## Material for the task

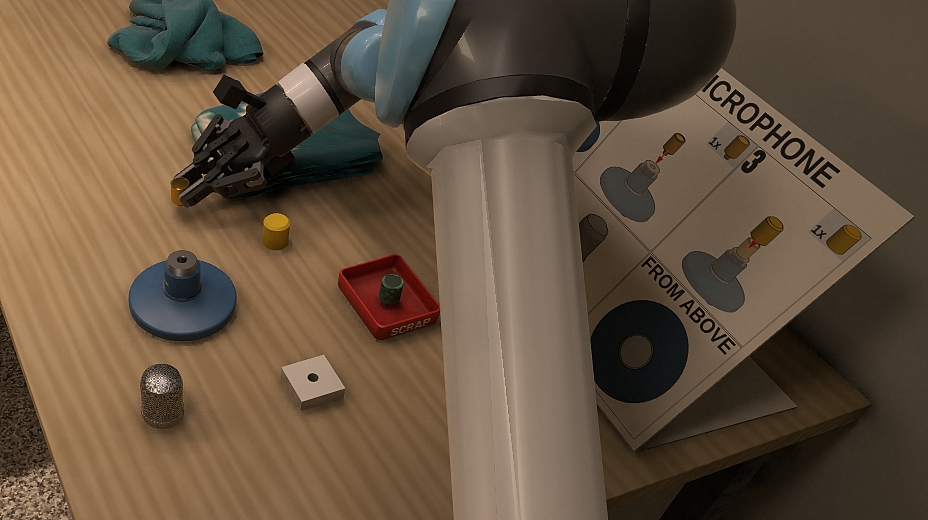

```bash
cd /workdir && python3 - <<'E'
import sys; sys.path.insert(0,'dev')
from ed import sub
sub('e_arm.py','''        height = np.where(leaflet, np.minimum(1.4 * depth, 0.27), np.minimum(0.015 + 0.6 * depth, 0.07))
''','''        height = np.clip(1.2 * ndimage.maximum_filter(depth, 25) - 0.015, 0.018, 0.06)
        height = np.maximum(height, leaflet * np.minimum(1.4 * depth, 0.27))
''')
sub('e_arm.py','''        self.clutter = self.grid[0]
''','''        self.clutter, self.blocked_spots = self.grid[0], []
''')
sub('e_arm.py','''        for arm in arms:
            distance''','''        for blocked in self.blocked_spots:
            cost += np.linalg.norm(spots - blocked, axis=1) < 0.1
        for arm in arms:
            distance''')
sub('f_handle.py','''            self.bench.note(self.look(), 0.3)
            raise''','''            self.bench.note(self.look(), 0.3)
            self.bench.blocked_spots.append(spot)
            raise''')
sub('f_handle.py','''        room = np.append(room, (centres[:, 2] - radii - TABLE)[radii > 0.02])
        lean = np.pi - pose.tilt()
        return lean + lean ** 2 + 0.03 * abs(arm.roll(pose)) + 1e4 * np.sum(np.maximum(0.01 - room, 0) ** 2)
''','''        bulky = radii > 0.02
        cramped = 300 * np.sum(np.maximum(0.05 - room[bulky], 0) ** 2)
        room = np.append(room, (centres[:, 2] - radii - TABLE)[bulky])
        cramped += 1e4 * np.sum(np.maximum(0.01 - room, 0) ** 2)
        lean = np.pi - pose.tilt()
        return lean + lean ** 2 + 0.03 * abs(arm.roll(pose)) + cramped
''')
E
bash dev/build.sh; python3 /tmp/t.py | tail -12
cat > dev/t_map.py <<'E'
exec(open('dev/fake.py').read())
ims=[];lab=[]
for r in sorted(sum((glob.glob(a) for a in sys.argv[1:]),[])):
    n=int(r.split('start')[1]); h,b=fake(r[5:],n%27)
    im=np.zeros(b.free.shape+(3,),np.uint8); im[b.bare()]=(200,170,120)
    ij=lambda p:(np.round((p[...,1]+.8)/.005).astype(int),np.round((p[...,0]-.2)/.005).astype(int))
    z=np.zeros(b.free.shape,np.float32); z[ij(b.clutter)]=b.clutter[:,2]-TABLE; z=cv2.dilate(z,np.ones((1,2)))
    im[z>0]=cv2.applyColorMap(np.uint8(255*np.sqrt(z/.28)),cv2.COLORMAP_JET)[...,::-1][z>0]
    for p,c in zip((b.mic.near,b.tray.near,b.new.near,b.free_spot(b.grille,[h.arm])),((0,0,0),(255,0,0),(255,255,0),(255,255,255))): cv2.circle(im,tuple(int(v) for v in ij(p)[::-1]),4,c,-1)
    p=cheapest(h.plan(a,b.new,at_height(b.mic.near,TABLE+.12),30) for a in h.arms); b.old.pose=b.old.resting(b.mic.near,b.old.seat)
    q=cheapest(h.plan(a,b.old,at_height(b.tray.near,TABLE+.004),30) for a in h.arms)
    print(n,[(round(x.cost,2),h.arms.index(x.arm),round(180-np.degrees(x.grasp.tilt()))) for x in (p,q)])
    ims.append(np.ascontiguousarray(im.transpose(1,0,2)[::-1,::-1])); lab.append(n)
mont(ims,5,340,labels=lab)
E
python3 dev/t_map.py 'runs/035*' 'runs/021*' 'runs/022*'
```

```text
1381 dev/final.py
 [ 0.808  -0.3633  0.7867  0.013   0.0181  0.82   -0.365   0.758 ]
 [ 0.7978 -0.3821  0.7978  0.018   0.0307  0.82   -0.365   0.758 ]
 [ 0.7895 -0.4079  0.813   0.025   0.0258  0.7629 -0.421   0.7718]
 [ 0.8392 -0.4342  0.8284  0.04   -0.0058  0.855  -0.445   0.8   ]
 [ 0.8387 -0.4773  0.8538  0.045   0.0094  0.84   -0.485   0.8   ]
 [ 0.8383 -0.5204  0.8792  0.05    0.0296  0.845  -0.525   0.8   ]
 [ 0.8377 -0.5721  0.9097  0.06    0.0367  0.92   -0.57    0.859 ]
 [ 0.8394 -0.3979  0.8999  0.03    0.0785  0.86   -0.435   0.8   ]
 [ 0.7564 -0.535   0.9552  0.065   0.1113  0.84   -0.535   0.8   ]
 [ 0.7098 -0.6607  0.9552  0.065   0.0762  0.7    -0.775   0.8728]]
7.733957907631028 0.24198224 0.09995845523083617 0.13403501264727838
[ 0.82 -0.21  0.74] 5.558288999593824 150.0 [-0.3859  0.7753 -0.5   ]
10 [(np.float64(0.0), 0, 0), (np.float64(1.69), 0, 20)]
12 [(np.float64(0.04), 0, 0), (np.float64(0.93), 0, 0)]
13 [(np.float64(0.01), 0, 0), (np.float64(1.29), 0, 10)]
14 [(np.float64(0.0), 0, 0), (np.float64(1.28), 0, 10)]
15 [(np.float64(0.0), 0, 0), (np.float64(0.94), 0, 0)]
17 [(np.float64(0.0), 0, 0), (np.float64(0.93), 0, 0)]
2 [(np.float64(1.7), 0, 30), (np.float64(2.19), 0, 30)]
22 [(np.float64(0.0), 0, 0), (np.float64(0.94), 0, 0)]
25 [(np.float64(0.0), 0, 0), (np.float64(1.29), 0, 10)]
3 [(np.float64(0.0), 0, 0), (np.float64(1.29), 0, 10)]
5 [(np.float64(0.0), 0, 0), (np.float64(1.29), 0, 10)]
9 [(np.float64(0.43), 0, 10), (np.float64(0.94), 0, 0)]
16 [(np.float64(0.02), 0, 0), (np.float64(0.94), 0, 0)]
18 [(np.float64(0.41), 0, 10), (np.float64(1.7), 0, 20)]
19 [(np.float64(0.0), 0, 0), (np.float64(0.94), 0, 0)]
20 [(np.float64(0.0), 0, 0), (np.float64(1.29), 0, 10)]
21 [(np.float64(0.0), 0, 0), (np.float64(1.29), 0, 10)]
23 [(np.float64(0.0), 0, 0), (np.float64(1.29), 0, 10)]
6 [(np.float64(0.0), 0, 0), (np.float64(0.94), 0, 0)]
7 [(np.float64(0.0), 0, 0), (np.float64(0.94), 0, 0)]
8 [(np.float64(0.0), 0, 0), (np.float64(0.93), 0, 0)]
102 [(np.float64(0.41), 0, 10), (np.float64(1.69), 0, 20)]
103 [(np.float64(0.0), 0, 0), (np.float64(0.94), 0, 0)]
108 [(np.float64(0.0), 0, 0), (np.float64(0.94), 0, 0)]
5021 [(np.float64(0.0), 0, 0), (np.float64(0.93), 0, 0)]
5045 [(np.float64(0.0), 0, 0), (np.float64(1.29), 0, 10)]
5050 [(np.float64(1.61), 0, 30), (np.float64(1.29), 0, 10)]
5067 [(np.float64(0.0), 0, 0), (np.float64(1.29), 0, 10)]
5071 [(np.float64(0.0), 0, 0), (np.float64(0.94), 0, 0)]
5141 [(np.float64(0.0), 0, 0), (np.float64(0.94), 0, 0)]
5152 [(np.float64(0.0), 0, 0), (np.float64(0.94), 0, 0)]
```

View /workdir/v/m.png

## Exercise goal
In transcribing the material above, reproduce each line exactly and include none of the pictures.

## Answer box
```bash
cd /workdir && python3 - <<'E'
import sys; sys.path.insert(0,'dev')
from ed import sub
sub('e_arm.py','''        height = np.where(leaflet, np.minimum(1.4 * depth, 0.27), np.minimum(0.015 + 0.6 * depth, 0.07))
''','''        height = np.clip(1.2 * ndimage.maximum_filter(depth, 25) - 0.015, 0.018, 0.06)
        height = np.maximum(height, leaflet * np.minimum(1.4 * depth, 0.27))
''')
sub('e_arm.py','''        self.clutter = self.grid[0]
''','''        self.clutter, self.blocked_spots = self.grid[0], []
''')
sub('e_arm.py','''        for arm in arms:
            distance''','''        for blocked in self.blocked_spots:
            cost += np.linalg.norm(spots - blocked, axis=1) < 0.1
        for arm in arms:
            distance''')
sub('f_handle.py','''            self.bench.note(self.look(), 0.3)
            raise''','''            self.bench.note(self.look(), 0.3)
            self.bench.blocked_spots.append(spot)
            raise''')
sub('f_handle.py','''        room = np.append(room, (centres[:, 2] - radii - TABLE)[radii > 0.02])
        lean = np.pi - pose.tilt()
        return lean + lean ** 2 + 0.03 * abs(arm.roll(pose)) + 1e4 * np.sum(np.maximum(0.01 - room, 0) ** 2)
''','''        bulky = radii > 0.02
        cramped = 300 * np.sum(np.maximum(0.05 - room[bulky], 0) ** 2)
        room = np.append(room, (centres[:, 2] - radii - TABLE)[bulky])
        cramped += 1e4 * np.sum(np.maximum(0.01 - room, 0) ** 2)
        lean = np.pi - pose.tilt()
        return lean + lean ** 2 + 0.03 * abs(arm.roll(pose)) + cramped
''')
E
bash dev/build.sh; python3 /tmp/t.py | tail -12
cat > dev/t_map.py <<'E'
exec(open('dev/fake.py').read())
ims=[];lab=[]
for r in sorted(sum((glob.glob(a) for a in sys.argv[1:]),[])):
    n=int(r.split('start')[1]); h,b=fake(r[5:],n%27)
    im=np.zeros(b.free.shape+(3,),np.uint8); im[b.bare()]=(200,170,120)
    ij=lambda p:(np.round((p[...,1]+.8)/.005).astype(int),np.round((p[...,0]-.2)/.005).astype(int))
    z=np.zeros(b.free.shape,np.float32); z[ij(b.clutter)]=b.clutter[:,2]-TABLE; z=cv2.dilate(z,np.ones((1,2)))
    im[z>0]=cv2.applyColorMap(np.uint8(255*np.sqrt(z/.28)),cv2.COLORMAP_JET)[...,::-1][z>0]
    for p,c in zip((b.mic.near,b.tray.near,b.new.near,b.free_spot(b.grille,[h.arm])),((0,0,0),(255,0,0),(255,255,0),(255,255,255))): cv2.circle(im,tuple(int(v) for v in ij(p)[::-1]),4,c,-1)
    p=cheapest(h.plan(a,b.new,at_height(b.mic.near,TABLE+.12),30) for a in h.arms); b.old.pose=b.old.resting(b.mic.near,b.old.seat)
    q=cheapest(h.plan(a,b.old,at_height(b.tray.near,TABLE+.004),30) for a in h.arms)
    print(n,[(round(x.cost,2),h.arms.index(x.arm),round(180-np.degrees(x.grasp.tilt()))) for x in (p,q)])
    ims.append(np.ascontiguousarray(im.transpose(1,0,2)[::-1,::-1])); lab.append(n)
mont(ims,5,340,labels=lab)
E
python3 dev/t_map.py 'runs/035*' 'runs/021*' 'runs/022*'
```

```text
1381 dev/final.py
 [ 0.808  -0.3633  0.7867  0.013   0.0181  0.82   -0.365   0.758 ]
 [ 0.7978 -0.3821  0.7978  0.018   0.0307  0.82   -0.365   0.758 ]
 [ 0.7895 -0.4079  0.813   0.025   0.0258  0.7629 -0.421   0.7718]
 [ 0.8392 -0.4342  0.8284  0.04   -0.0058  0.855  -0.445   0.8   ]
 [ 0.8387 -0.4773  0.8538  0.045   0.0094  0.84   -0.485   0.8   ]
 [ 0.8383 -0.5204  0.8792  0.05    0.0296  0.845  -0.525   0.8   ]
 [ 0.8377 -0.5721  0.9097  0.06    0.0367  0.92   -0.57    0.859 ]
 [ 0.8394 -0.3979  0.8999  0.03    0.0785  0.86   -0.435   0.8   ]
 [ 0.7564 -0.535   0.9552  0.065   0.1113  0.84   -0.535   0.8   ]
 [ 0.7098 -0.6607  0.9552  0.065   0.0762  0.7    -0.775   0.8728]]
7.733957907631028 0.24198224 0.09995845523083617 0.13403501264727838
[ 0.82 -0.21  0.74] 5.558288999593824 150.0 [-0.3859  0.7753 -0.5   ]
10 [(np.float64(0.0), 0, 0), (np.float64(1.69), 0, 20)]
12 [(np.float64(0.04), 0, 0), (np.float64(0.93), 0, 0)]
13 [(np.float64(0.01), 0, 0), (np.float64(1.29), 0, 10)]
14 [(np.float64(0.0), 0, 0), (np.float64(1.28), 0, 10)]
15 [(np.float64(0.0), 0, 0), (np.float64(0.94), 0, 0)]
17 [(np.float64(0.0), 0, 0), (np.float64(0.93), 0, 0)]
2 [(np.float64(1.7), 0, 30), (np.float64(2.19), 0, 30)]
22 [(np.float64(0.0), 0, 0), (np.float64(0.94), 0, 0)]
25 [(np.float64(0.0), 0, 0), (np.float64(1.29), 0, 10)]
3 [(np.float64(0.0), 0, 0), (np.float64(1.29), 0, 10)]
5 [(np.float64(0.0), 0, 0), (np.float64(1.29), 0, 10)]
9 [(np.float64(0.43), 0, 10), (np.float64(0.94), 0, 0)]
16 [(np.float64(0.02), 0, 0), (np.float64(0.94), 0, 0)]
18 [(np.float64(0.41), 0, 10), (np.float64(1.7), 0, 20)]
19 [(np.float64(0.0), 0, 0), (np.float64(0.94), 0, 0)]
20 [(np.float64(0.0), 0, 0), (np.float64(1.29), 0, 10)]
21 [(np.float64(0.0), 0, 0), (np.float64(1.29), 0, 10)]
23 [(np.float64(0.0), 0, 0), (np.float64(1.29), 0, 10)]
6 [(np.float64(0.0), 0, 0), (np.float64(0.94), 0, 0)]
7 [(np.float64(0.0), 0, 0), (np.float64(0.94), 0, 0)]
8 [(np.float64(0.0), 0, 0), (np.float64(0.93), 0, 0)]
102 [(np.float64(0.41), 0, 10), (np.float64(1.69), 0, 20)]
103 [(np.float64(0.0), 0, 0), (np.float64(0.94), 0, 0)]
108 [(np.float64(0.0), 0, 0), (np.float64(0.94), 0, 0)]
5021 [(np.float64(0.0), 0, 0), (np.float64(0.93), 0, 0)]
5045 [(np.float64(0.0), 0, 0), (np.float64(1.29), 0, 10)]
5050 [(np.float64(1.61), 0, 30), (np.float64(1.29), 0, 10)]
5067 [(np.float64(0.0), 0, 0), (np.float64(1.29), 0, 10)]
5071 [(np.float64(0.0), 0, 0), (np.float64(0.94), 0, 0)]
5141 [(np.float64(0.0), 0, 0), (np.float64(0.94), 0, 0)]
5152 [(np.float64(0.0), 0, 0), (np.float64(0.94), 0, 0)]
```

View /workdir/v/m.png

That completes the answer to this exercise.